Thoughts on the Housing Market

There is no question that the housing market has been crazy lately. Prices increasing on what seems to be a daily basis, all cash offers, over asking price offers, and inspection contingencies being waived.

So, if you are ready to buy a home now, what should you be thinking about? First, it’s important to remember that nobody knows for sure what will happen with housing prices in the near term.

Yes, there could be a significant drop in prices. But prices could also stay flat for a period of time or even continue to increase. And you’d be left waiting for that drop in prices only to end up paying more down the road.

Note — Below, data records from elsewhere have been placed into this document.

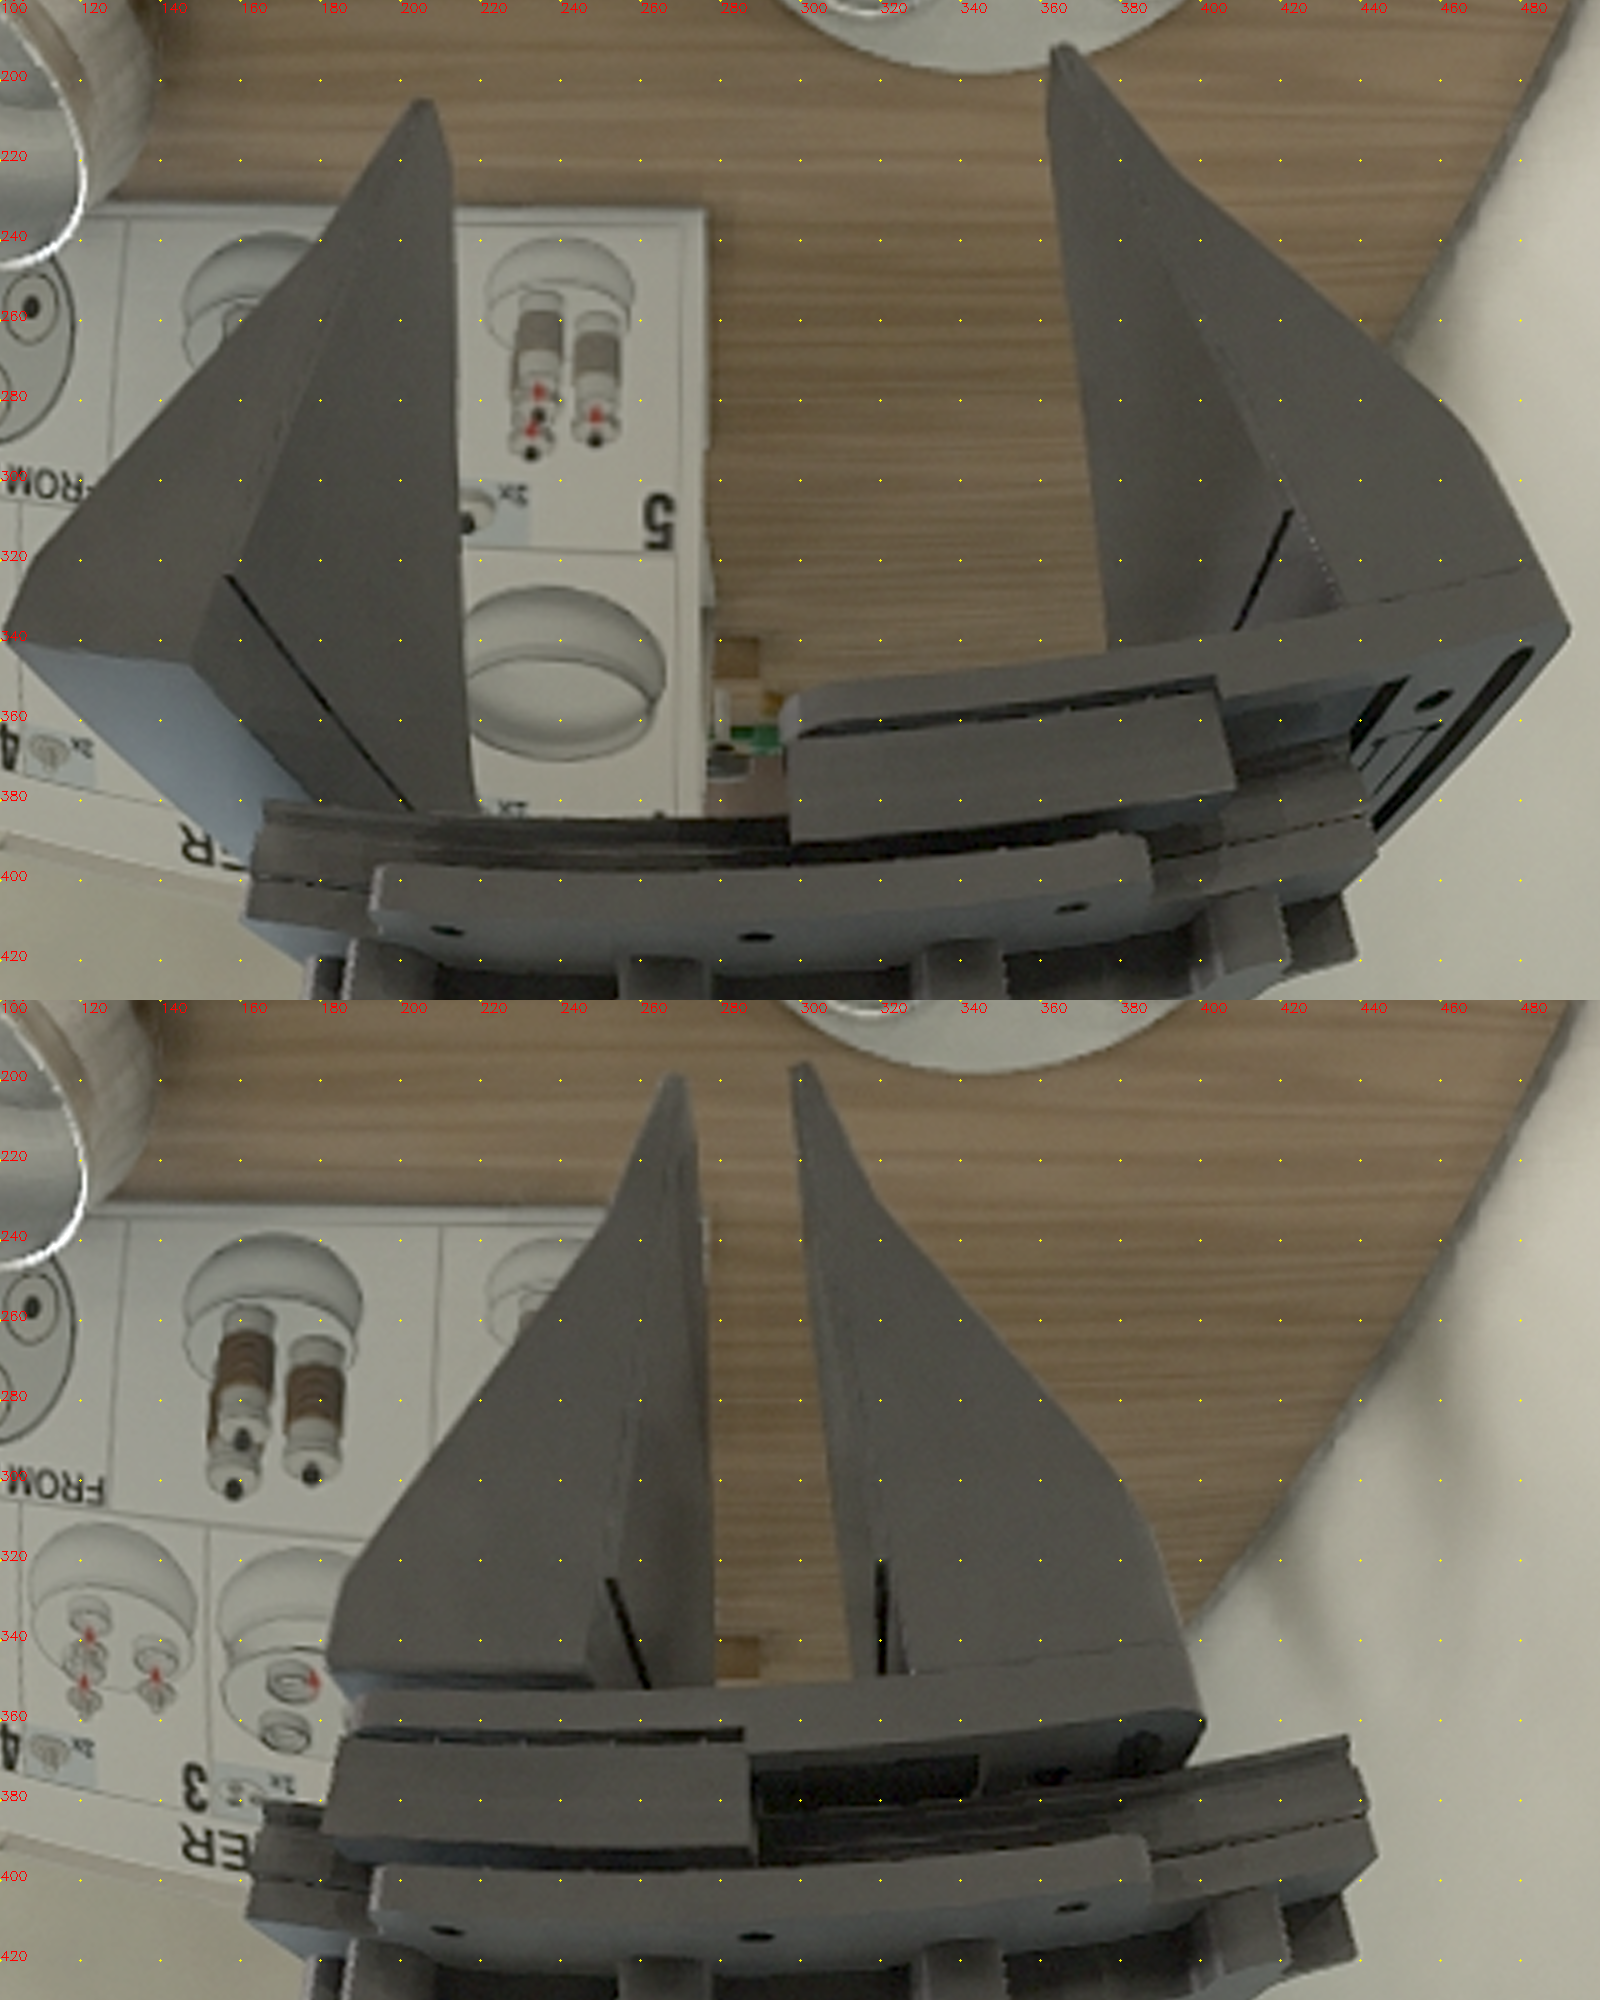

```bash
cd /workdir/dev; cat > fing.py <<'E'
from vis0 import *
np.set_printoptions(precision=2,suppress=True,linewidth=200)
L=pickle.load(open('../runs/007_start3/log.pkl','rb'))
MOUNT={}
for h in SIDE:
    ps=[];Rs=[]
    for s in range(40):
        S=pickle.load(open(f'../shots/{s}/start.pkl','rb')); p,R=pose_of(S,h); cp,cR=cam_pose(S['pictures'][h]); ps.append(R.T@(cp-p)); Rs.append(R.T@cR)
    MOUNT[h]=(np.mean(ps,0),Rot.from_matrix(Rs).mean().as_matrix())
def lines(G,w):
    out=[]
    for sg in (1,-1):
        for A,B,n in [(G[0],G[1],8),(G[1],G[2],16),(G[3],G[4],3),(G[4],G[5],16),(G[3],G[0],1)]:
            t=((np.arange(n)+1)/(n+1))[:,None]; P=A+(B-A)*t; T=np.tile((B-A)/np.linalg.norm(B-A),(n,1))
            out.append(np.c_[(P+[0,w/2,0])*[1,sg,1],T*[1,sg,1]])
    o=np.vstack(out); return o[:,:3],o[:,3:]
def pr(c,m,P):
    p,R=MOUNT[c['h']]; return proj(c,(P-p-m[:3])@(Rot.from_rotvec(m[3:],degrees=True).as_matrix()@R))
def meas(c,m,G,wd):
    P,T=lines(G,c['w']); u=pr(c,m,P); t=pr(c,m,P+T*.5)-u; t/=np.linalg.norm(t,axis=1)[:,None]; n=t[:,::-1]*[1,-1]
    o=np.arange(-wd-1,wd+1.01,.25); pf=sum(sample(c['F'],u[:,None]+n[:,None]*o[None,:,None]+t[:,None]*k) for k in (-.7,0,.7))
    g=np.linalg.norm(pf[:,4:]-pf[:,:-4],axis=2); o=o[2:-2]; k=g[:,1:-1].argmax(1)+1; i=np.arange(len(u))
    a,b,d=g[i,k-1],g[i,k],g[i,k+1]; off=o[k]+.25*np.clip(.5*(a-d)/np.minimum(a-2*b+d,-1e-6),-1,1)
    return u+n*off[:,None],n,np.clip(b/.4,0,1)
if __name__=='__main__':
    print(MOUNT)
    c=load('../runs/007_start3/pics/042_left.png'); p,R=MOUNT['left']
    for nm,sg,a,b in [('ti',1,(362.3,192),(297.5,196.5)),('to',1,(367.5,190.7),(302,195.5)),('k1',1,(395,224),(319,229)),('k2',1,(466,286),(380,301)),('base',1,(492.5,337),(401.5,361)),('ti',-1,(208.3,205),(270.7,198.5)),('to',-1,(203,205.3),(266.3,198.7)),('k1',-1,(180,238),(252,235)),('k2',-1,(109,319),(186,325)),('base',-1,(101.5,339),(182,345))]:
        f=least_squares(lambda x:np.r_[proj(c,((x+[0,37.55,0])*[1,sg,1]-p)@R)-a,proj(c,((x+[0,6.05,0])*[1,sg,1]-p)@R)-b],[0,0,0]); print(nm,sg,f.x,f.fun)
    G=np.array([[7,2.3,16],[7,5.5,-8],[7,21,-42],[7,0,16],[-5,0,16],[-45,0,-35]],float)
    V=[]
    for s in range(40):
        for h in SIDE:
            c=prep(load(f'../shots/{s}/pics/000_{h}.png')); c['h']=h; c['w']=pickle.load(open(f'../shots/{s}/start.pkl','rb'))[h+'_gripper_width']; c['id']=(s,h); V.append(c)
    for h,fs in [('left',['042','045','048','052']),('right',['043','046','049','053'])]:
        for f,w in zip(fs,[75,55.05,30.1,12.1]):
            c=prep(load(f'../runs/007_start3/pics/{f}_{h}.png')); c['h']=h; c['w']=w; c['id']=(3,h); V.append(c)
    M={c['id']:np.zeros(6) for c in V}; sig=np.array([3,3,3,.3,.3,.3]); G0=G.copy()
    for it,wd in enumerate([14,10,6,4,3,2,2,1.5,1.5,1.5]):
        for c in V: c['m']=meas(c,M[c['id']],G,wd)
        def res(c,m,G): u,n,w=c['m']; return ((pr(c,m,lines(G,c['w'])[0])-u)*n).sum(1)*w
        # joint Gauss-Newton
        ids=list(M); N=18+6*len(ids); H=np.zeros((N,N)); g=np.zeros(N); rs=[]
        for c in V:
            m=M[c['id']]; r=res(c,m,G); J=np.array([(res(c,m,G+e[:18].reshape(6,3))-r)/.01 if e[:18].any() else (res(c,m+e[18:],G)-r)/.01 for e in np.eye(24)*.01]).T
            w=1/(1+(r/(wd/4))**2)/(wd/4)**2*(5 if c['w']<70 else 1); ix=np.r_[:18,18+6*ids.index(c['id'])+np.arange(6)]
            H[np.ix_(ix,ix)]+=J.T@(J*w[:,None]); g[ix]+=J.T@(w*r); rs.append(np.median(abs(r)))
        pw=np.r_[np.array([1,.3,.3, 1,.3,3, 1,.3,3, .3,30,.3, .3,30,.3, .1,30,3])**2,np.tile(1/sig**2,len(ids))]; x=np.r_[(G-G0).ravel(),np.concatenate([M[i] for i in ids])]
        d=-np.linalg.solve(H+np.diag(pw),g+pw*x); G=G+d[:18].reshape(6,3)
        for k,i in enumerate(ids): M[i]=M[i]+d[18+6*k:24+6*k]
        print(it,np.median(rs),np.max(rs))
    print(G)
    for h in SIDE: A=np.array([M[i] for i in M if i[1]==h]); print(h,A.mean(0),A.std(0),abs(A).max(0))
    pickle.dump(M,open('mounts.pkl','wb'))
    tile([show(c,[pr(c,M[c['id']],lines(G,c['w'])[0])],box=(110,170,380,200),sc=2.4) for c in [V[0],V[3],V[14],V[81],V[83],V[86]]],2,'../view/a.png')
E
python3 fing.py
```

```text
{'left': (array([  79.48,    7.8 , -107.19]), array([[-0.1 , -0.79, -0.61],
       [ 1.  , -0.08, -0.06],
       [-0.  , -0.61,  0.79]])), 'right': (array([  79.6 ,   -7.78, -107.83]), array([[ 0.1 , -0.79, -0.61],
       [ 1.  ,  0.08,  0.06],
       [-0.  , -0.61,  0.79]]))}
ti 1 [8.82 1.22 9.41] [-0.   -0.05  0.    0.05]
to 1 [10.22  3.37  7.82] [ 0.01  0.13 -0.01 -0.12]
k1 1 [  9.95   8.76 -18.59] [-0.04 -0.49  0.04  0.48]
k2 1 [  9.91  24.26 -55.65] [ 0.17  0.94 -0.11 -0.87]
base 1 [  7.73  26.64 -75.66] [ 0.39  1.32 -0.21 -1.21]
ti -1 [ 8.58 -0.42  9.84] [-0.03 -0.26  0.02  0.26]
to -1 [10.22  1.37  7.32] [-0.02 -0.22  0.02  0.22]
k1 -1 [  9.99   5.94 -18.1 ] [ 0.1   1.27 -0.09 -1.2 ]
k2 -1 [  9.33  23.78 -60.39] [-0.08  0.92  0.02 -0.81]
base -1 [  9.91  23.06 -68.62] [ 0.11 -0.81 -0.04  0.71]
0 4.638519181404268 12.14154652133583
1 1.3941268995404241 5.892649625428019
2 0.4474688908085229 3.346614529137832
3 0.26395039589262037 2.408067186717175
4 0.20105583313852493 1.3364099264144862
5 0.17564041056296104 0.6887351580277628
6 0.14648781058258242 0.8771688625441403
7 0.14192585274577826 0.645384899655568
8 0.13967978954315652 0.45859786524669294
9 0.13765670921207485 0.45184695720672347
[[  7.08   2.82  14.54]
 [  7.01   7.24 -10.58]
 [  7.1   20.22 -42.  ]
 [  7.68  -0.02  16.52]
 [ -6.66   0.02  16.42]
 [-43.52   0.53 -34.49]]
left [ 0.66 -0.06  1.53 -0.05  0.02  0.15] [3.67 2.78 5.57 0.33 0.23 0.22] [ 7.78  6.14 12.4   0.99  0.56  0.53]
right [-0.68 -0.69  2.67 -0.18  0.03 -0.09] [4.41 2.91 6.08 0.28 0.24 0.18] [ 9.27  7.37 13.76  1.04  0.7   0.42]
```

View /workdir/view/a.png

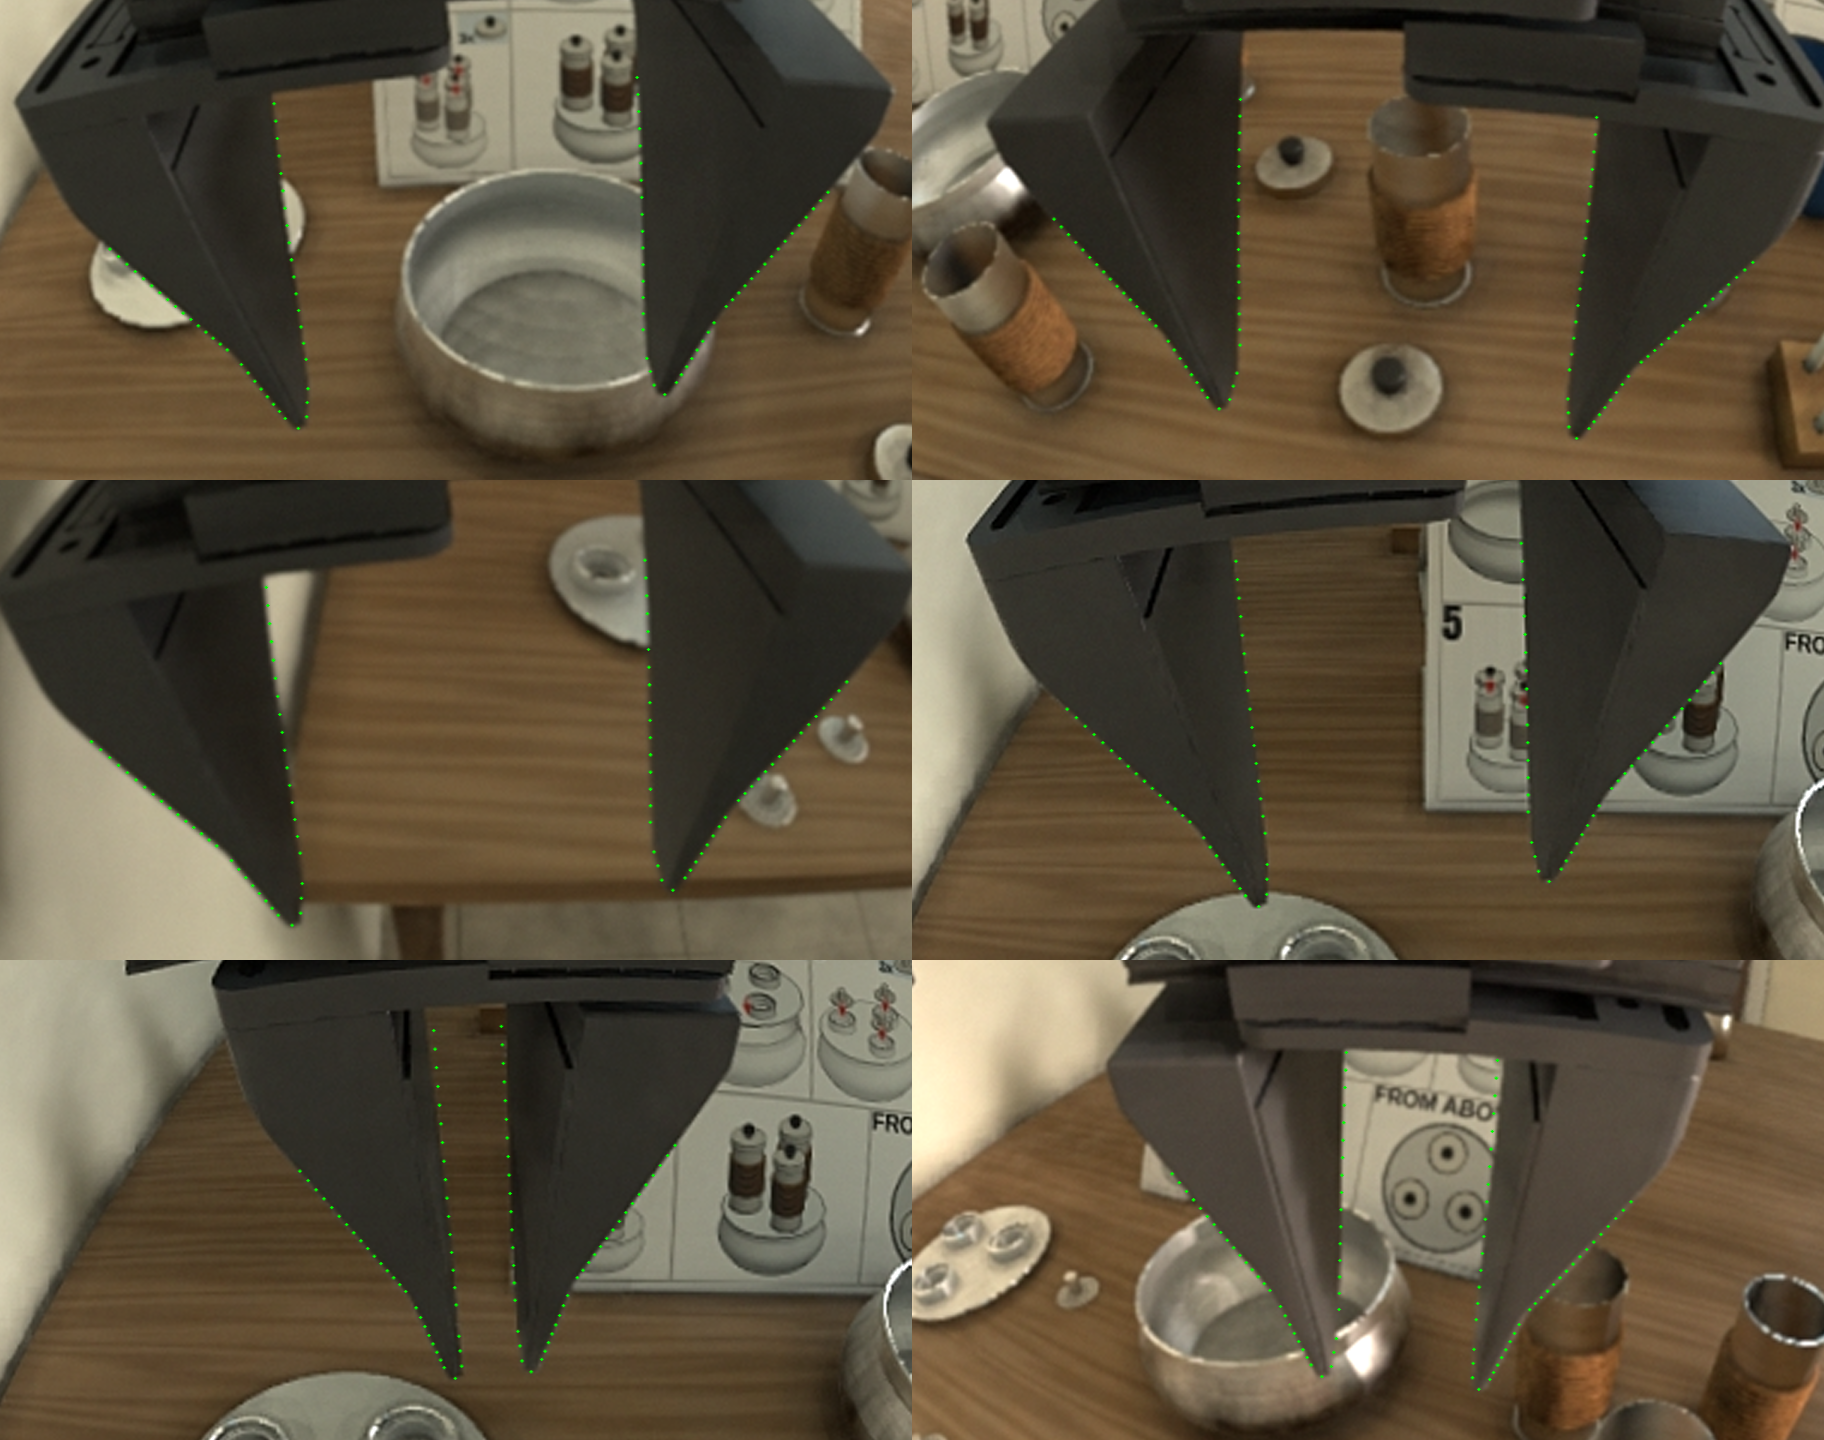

Usually, the best defense against financial uncertainty is diversification. But in this case you’re either in or out when it comes to buying a house. So you need to have other ways to minimize the risk of buying in this type of market.

How Long Do You Plan To Stay In The Home

The best way to reduce your risk is to only buy if you plan on being in your house for a long period of time. In this case, I think that means 10-15 years or more. In that time frame, the short-term ups and downs in prices are likely to be smoothed out a bit. And you minimize your chances of losing money on your house when you do go to sell.

If you’re looking to buy and you think you may move in the next 5-10 years, just be cautious. Have a plan for what you would do if the value of your home plummeted. And this is true at any point in time, not just when prices are as high as they are today. If you think you may move to a different part of the country, be even more careful because prices in one area could drop off while prices in other areas remain the same. And you don’t want to be paying top dollar for a new house while losing money on selling your current home.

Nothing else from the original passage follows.